Softened by the memories of that night, she stepped forward and put her arms around Jim. She kissed him gently on the mouth. “Apology accepted,” she whispered. “But I really do have to leave now.”
His hands slid down her back and caressed her rump. “What about your Pepsi?”
“Time’s all up. You can walk me to the car, though.”
He squeezed her against him and kissed her hard, then stepped away. “Guess I’ll just have to wait for next Friday, huh?”
“It’ll get here.”
“Not soon enough.”
“I’ll miss you,” she said.
“I’ll miss you more.”
“No you won’t.”
“Yes I will.”
“Wanta fight about it?”
“Yeah,” he said. “Let’s wrestle.”
“Oh, you’d like that.”
“So would you.”
“Maybe.”
Holding hands, they walked to the door.
Thirteen
Larry stood at the end of the driveway, waving good-bye to Jean and Lane as the car headed off down the road. It seemed strange, being left behind.
He knew he would miss them. Hell, he alreadymissed them.
On the other hand, he rather liked the prospect of being on his own for the weekend. He could do whatever he pleased, and not have to answer to anyone.
Freedom.
He felt like a kid being left home without parents or baby-sitter.
The car vanished around the corner. Larry turned toward the house, then raised a hand in greeting as Barbara trotted down the steps next door. A handbag swung at her hip. Larry supposed she was leaving on an errand.
“So, they took off without you.”
“Sure did.”
“Jean told me about that manuscript.” She stopped beside her car in the driveway. “Sounds like the pits to me.”
“Gives me a good excuse to stay behind,” he said, smiling.
“If you’re not too busy, why don’t you come over for dinner?
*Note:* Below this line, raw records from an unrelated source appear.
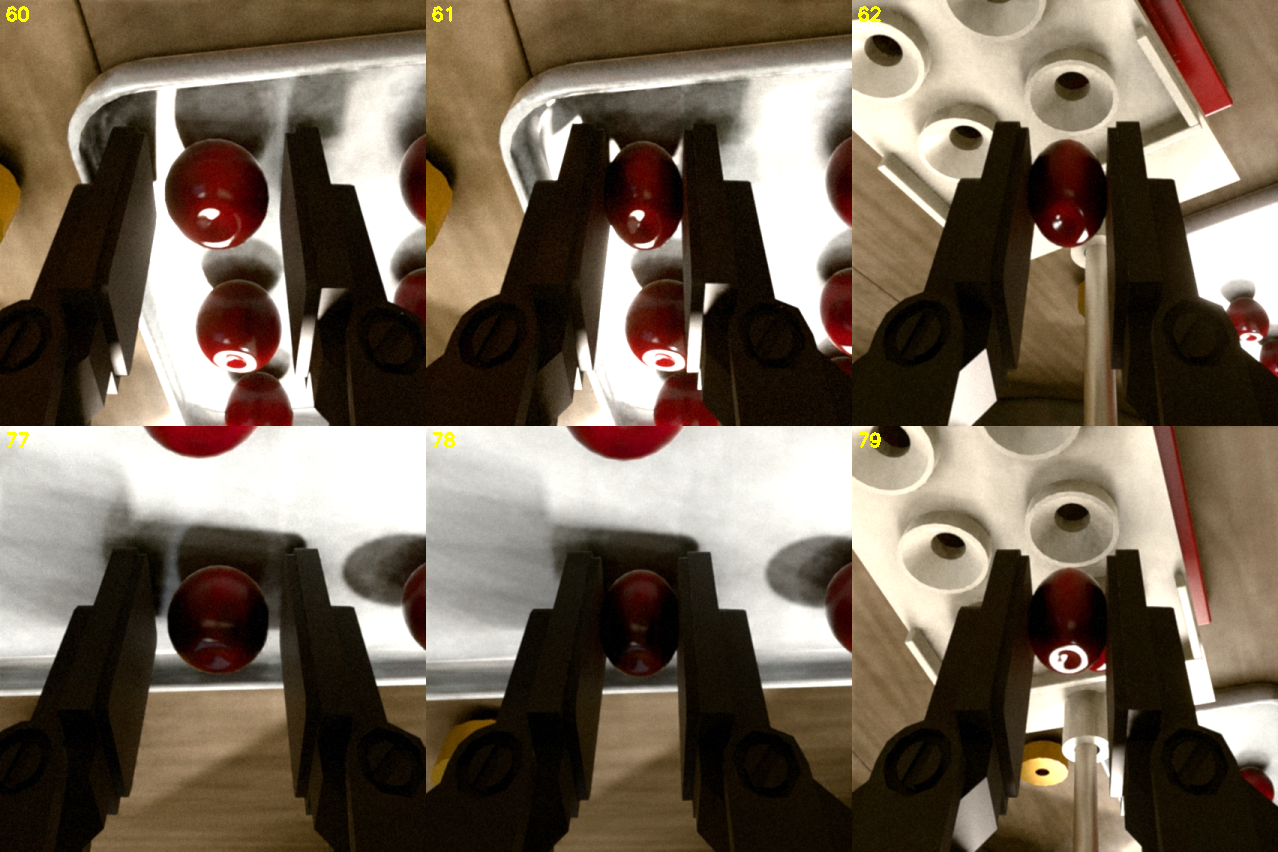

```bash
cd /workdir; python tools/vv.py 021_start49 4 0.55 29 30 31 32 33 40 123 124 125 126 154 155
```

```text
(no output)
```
We’ll throw some steaks on the barbecue.”
“Sounds great.”
“Good. Drop in around five, then, all right?”
“I’ll be there.”
She climbed into her car, and Larry headed for the house.
Things are perking up already, he thought.
In his office he glanced at the savaged manuscript and realized he was in no mood to struggle with it. He’d already fought his way through more than a hundred pages today, scratching out the copyeditor’s misguided corrections and replacing them with scribbles to match the printed lines as they’d originally been written. That was plenty for one day’s work.
He settled down in the living room with a beer and the Shaun Hutson novel he’d started reading that morning. Though his eyes traveled over the words, his mind kept slipping out of the story. He found himself imagining what Jean’s folks might say when they realized he’d stayed home, wondering what he should wear over to Pete and Barbara’s, thinking about how much he would like to spend all day tomorrow working on ideas for The Box.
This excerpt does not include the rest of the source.